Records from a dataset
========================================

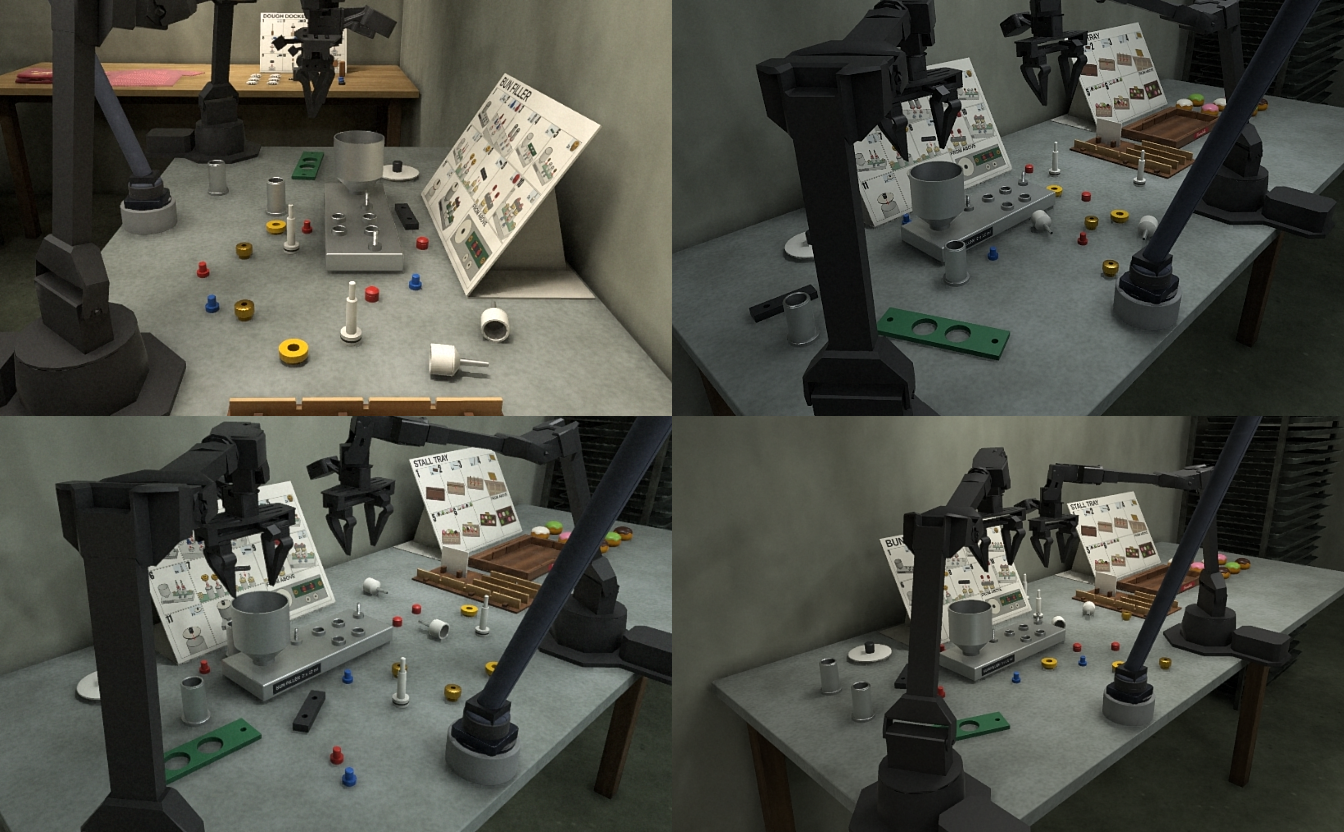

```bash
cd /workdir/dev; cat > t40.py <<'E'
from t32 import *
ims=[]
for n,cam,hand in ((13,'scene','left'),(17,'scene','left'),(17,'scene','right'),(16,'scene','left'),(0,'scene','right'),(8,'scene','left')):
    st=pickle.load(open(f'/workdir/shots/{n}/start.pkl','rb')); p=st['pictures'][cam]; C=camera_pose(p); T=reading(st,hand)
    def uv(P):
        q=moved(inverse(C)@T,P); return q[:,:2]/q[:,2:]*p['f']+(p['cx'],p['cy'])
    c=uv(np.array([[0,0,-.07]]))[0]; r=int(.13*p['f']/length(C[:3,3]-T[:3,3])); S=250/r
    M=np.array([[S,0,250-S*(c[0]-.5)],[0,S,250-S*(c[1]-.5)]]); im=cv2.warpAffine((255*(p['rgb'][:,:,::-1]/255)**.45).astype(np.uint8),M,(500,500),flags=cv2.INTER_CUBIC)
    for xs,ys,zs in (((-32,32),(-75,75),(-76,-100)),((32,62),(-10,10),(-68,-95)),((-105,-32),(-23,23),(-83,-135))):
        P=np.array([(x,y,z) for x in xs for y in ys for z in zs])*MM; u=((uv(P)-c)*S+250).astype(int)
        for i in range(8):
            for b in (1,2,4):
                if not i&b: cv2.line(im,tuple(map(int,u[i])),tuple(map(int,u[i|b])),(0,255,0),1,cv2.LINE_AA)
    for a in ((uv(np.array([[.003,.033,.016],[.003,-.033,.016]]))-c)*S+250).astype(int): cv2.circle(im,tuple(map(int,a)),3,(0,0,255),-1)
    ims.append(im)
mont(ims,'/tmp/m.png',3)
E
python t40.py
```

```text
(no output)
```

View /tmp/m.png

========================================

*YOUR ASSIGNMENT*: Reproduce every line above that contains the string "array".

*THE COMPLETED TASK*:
    c=uv(np.array([[0,0,-.07]]))[0]; r=int(.13*p['f']/length(C[:3,3]-T[:3,3])); S=250/r
    M=np.array([[S,0,250-S*(c[0]-.5)],[0,S,250-S*(c[1]-.5)]]); im=cv2.warpAffine((255*(p['rgb'][:,:,::-1]/255)**.45).astype(np.uint8),M,(500,500),flags=cv2.INTER_CUBIC)
        P=np.array([(x,y,z) for x in xs for y in ys for z in zs])*MM; u=((uv(P)-c)*S+250).astype(int)
    for a in ((uv(np.array([[.003,.033,.016],[.003,-.033,.016]]))-c)*S+250).astype(int): cv2.circle(im,tuple(map(int,a)),3,(0,0,255),-1)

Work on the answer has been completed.